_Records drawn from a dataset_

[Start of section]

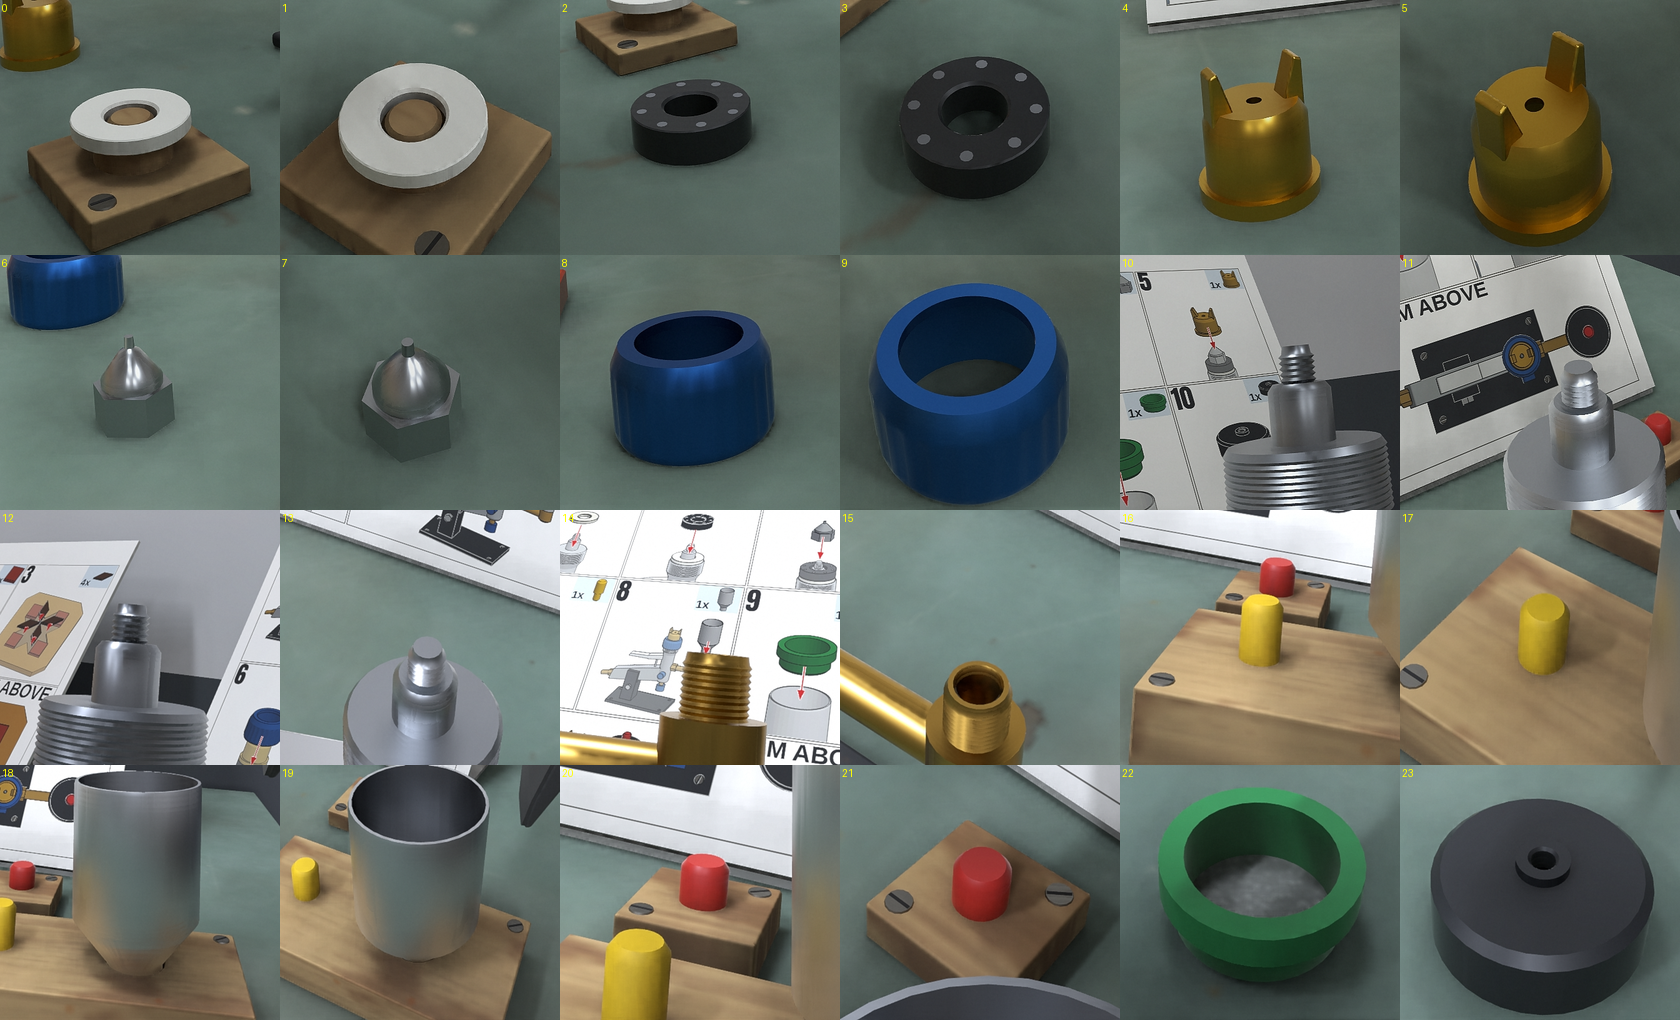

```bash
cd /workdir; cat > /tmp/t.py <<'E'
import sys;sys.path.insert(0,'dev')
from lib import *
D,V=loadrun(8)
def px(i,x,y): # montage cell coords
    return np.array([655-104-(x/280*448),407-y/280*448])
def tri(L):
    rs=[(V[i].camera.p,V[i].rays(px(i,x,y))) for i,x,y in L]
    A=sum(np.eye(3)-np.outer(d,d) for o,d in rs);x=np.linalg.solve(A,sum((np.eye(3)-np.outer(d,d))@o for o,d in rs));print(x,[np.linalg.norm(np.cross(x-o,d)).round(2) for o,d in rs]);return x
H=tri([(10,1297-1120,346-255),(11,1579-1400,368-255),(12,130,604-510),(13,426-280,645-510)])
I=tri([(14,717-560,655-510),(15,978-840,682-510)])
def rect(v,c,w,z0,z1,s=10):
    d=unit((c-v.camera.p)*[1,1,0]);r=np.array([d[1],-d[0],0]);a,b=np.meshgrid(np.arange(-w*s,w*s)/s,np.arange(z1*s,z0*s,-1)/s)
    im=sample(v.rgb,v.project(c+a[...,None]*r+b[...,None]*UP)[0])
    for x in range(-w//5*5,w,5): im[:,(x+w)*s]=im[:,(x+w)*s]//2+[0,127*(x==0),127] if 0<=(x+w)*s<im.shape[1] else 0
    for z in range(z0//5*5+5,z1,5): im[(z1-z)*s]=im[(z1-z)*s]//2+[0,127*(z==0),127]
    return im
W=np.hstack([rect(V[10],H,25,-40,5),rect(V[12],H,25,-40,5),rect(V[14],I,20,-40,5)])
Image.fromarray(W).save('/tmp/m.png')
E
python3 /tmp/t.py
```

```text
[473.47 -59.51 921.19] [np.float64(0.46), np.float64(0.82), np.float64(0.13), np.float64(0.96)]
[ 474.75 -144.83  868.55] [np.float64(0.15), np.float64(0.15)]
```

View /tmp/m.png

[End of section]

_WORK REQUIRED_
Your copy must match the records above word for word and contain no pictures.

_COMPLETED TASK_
```bash
cd /workdir; cat > /tmp/t.py <<'E'
import sys;sys.path.insert(0,'dev')
from lib import *
D,V=loadrun(8)
def px(i,x,y): # montage cell coords
    return np.array([655-104-(x/280*448),407-y/280*448])
def tri(L):
    rs=[(V[i].camera.p,V[i].rays(px(i,x,y))) for i,x,y in L]
    A=sum(np.eye(3)-np.outer(d,d) for o,d in rs);x=np.linalg.solve(A,sum((np.eye(3)-np.outer(d,d))@o for o,d in rs));print(x,[np.linalg.norm(np.cross(x-o,d)).round(2) for o,d in rs]);return x
H=tri([(10,1297-1120,346-255),(11,1579-1400,368-255),(12,130,604-510),(13,426-280,645-510)])
I=tri([(14,717-560,655-510),(15,978-840,682-510)])
def rect(v,c,w,z0,z1,s=10):
    d=unit((c-v.camera.p)*[1,1,0]);r=np.array([d[1],-d[0],0]);a,b=np.meshgrid(np.arange(-w*s,w*s)/s,np.arange(z1*s,z0*s,-1)/s)
    im=sample(v.rgb,v.project(c+a[...,None]*r+b[...,None]*UP)[0])
    for x in range(-w//5*5,w,5): im[:,(x+w)*s]=im[:,(x+w)*s]//2+[0,127*(x==0),127] if 0<=(x+w)*s<im.shape[1] else 0
    for z in range(z0//5*5+5,z1,5): im[(z1-z)*s]=im[(z1-z)*s]//2+[0,127*(z==0),127]
    return im
W=np.hstack([rect(V[10],H,25,-40,5),rect(V[12],H,25,-40,5),rect(V[14],I,20,-40,5)])
Image.fromarray(W).save('/tmp/m.png')
E
python3 /tmp/t.py
```

```text
[473.47 -59.51 921.19] [np.float64(0.46), np.float64(0.82), np.float64(0.13), np.float64(0.96)]
[ 474.75 -144.83  868.55] [np.float64(0.15), np.float64(0.15)]
```

View /tmp/m.png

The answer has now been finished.